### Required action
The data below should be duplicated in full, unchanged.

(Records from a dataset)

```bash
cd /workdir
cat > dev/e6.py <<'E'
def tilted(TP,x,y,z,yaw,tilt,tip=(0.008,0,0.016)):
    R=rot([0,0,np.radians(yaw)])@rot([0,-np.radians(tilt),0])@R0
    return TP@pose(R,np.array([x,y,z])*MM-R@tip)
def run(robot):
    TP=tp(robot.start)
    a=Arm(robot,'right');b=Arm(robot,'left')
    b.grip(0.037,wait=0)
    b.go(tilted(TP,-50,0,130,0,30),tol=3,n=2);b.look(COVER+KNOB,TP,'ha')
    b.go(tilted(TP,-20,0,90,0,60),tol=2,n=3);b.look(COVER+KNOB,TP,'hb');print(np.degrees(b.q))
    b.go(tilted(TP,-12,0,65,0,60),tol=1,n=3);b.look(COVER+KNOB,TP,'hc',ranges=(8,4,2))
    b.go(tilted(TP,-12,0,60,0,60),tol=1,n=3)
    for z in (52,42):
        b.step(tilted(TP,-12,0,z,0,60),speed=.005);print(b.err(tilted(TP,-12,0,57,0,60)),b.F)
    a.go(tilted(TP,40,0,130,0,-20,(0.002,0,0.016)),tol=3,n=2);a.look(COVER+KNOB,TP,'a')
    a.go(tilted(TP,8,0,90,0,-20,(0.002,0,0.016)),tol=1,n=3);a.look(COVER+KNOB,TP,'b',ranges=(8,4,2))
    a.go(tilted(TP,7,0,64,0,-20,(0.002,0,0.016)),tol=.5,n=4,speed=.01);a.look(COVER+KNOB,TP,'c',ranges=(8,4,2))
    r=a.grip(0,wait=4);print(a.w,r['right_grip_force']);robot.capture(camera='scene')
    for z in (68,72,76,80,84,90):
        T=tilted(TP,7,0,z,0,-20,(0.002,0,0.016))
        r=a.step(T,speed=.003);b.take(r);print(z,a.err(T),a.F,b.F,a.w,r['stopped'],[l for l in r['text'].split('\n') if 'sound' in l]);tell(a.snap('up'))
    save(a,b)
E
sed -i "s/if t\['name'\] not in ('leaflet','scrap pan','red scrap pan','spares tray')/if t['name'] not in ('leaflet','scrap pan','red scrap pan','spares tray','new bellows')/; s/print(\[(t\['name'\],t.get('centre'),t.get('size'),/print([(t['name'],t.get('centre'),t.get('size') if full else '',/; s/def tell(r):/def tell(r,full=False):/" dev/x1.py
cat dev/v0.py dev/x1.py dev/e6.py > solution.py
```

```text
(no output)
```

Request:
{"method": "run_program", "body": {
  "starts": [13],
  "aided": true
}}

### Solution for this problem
```bash
cd /workdir
cat > dev/e6.py <<'E'
def tilted(TP,x,y,z,yaw,tilt,tip=(0.008,0,0.016)):
    R=rot([0,0,np.radians(yaw)])@rot([0,-np.radians(tilt),0])@R0
    return TP@pose(R,np.array([x,y,z])*MM-R@tip)
def run(robot):
    TP=tp(robot.start)
    a=Arm(robot,'right');b=Arm(robot,'left')
    b.grip(0.037,wait=0)
    b.go(tilted(TP,-50,0,130,0,30),tol=3,n=2);b.look(COVER+KNOB,TP,'ha')
    b.go(tilted(TP,-20,0,90,0,60),tol=2,n=3);b.look(COVER+KNOB,TP,'hb');print(np.degrees(b.q))
    b.go(tilted(TP,-12,0,65,0,60),tol=1,n=3);b.look(COVER+KNOB,TP,'hc',ranges=(8,4,2))
    b.go(tilted(TP,-12,0,60,0,60),tol=1,n=3)
    for z in (52,42):
        b.step(tilted(TP,-12,0,z,0,60),speed=.005);print(b.err(tilted(TP,-12,0,57,0,60)),b.F)
    a.go(tilted(TP,40,0,130,0,-20,(0.002,0,0.016)),tol=3,n=2);a.look(COVER+KNOB,TP,'a')
    a.go(tilted(TP,8,0,90,0,-20,(0.002,0,0.016)),tol=1,n=3);a.look(COVER+KNOB,TP,'b',ranges=(8,4,2))
    a.go(tilted(TP,7,0,64,0,-20,(0.002,0,0.016)),tol=.5,n=4,speed=.01);a.look(COVER+KNOB,TP,'c',ranges=(8,4,2))
    r=a.grip(0,wait=4);print(a.w,r['right_grip_force']);robot.capture(camera='scene')
    for z in (68,72,76,80,84,90):
        T=tilted(TP,7,0,z,0,-20,(0.002,0,0.016))
        r=a.step(T,speed=.003);b.take(r);print(z,a.err(T),a.F,b.F,a.w,r['stopped'],[l for l in r['text'].split('\n') if 'sound' in l]);tell(a.snap('up'))
    save(a,b)
E
sed -i "s/if t\['name'\] not in ('leaflet','scrap pan','red scrap pan','spares tray')/if t['name'] not in ('leaflet','scrap pan','red scrap pan','spares tray','new bellows')/; s/print(\[(t\['name'\],t.get('centre'),t.get('size'),/print([(t['name'],t.get('centre'),t.get('size') if full else '',/; s/def tell(r):/def tell(r,full=False):/" dev/x1.py
cat dev/v0.py dev/x1.py dev/e6.py > solution.py
```

```text
(no output)
```

Request:
{"method": "run_program", "body": {
  "starts": [13],
  "aided": true
}}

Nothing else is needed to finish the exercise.